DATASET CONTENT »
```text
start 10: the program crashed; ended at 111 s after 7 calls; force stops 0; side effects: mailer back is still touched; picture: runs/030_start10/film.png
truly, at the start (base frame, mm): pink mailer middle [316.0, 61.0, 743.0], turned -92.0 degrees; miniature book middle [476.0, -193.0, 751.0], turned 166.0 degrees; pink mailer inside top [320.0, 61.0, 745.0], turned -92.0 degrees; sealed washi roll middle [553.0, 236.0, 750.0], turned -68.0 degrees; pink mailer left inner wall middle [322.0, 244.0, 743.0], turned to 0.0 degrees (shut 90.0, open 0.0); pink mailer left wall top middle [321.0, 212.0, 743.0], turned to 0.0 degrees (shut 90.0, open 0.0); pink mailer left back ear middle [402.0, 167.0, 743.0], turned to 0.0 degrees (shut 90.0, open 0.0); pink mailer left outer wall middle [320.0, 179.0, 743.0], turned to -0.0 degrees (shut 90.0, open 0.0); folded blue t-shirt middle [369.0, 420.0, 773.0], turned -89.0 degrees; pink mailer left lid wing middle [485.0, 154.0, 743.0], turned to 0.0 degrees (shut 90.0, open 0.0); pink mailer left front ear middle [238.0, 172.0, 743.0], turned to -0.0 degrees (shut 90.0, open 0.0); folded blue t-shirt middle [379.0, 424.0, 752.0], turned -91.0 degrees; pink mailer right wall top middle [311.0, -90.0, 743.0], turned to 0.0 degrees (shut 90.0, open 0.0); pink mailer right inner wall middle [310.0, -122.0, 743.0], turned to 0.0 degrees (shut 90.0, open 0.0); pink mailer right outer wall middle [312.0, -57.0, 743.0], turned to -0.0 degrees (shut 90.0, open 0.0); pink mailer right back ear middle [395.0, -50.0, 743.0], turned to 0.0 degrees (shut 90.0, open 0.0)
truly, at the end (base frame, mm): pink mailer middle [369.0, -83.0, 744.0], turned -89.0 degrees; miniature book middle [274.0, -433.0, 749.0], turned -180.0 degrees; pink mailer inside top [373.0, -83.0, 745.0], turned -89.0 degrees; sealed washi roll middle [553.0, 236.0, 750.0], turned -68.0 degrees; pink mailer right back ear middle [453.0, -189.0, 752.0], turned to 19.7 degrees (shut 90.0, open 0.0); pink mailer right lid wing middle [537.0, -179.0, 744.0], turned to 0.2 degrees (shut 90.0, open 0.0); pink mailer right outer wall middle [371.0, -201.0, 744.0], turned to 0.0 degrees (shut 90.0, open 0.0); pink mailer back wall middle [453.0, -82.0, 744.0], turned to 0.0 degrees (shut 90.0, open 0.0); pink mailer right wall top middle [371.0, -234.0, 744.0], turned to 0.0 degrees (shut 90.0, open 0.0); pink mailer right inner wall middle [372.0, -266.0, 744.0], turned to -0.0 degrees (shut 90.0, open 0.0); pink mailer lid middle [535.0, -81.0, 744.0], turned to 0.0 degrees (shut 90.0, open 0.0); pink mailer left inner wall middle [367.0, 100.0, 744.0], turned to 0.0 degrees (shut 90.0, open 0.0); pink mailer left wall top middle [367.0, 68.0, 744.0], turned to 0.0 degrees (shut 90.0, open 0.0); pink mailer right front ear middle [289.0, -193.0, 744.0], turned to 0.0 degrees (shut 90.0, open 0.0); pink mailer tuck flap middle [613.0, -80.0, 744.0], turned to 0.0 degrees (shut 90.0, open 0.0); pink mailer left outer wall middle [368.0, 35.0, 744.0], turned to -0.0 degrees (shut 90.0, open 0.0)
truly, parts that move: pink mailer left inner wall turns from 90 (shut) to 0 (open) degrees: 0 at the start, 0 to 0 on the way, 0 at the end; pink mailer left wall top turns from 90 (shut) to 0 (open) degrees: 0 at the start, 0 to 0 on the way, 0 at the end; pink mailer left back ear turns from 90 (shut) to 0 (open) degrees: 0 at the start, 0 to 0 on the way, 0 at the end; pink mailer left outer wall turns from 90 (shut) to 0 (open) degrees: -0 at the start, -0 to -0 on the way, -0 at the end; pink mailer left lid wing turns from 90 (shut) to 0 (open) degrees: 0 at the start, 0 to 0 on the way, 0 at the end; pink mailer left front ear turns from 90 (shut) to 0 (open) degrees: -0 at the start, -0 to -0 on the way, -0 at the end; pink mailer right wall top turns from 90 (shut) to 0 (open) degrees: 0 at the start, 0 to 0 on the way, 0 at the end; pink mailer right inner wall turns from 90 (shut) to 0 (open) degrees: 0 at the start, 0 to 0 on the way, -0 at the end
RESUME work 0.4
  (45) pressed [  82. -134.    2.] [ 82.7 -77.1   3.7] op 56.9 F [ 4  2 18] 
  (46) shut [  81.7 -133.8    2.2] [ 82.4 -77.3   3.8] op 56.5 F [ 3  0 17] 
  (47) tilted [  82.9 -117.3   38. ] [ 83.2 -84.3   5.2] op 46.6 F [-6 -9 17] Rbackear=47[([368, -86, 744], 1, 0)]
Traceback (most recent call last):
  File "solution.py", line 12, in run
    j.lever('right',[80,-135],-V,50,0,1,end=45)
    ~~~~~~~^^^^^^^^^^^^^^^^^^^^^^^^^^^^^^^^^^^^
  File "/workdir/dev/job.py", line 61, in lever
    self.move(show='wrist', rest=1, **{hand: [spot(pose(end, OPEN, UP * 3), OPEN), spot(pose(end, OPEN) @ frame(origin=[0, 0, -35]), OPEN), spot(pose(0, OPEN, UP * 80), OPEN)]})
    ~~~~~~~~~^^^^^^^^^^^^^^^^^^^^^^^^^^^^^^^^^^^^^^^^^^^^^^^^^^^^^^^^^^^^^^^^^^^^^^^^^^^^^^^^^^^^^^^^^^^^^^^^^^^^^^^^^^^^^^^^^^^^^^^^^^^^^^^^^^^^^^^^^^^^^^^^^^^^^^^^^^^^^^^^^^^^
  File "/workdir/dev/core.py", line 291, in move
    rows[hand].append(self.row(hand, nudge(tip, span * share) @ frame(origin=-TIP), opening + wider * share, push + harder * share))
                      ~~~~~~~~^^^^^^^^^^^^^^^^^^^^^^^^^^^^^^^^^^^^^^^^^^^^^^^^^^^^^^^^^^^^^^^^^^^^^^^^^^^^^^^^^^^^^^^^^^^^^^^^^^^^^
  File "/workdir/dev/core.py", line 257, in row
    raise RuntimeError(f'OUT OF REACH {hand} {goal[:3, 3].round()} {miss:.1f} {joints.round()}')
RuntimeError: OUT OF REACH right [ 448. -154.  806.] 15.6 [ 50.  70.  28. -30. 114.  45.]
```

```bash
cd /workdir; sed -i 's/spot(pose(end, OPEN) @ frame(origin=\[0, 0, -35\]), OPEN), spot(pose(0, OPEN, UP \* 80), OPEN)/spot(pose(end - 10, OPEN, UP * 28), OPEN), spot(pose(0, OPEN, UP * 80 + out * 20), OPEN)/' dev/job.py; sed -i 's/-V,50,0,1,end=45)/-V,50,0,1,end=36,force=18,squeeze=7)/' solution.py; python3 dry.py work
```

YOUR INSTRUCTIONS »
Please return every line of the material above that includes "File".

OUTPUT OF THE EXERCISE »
  File "solution.py", line 12, in run
  File "/workdir/dev/job.py", line 61, in lever
  File "/workdir/dev/core.py", line 291, in move
  File "/workdir/dev/core.py", line 257, in row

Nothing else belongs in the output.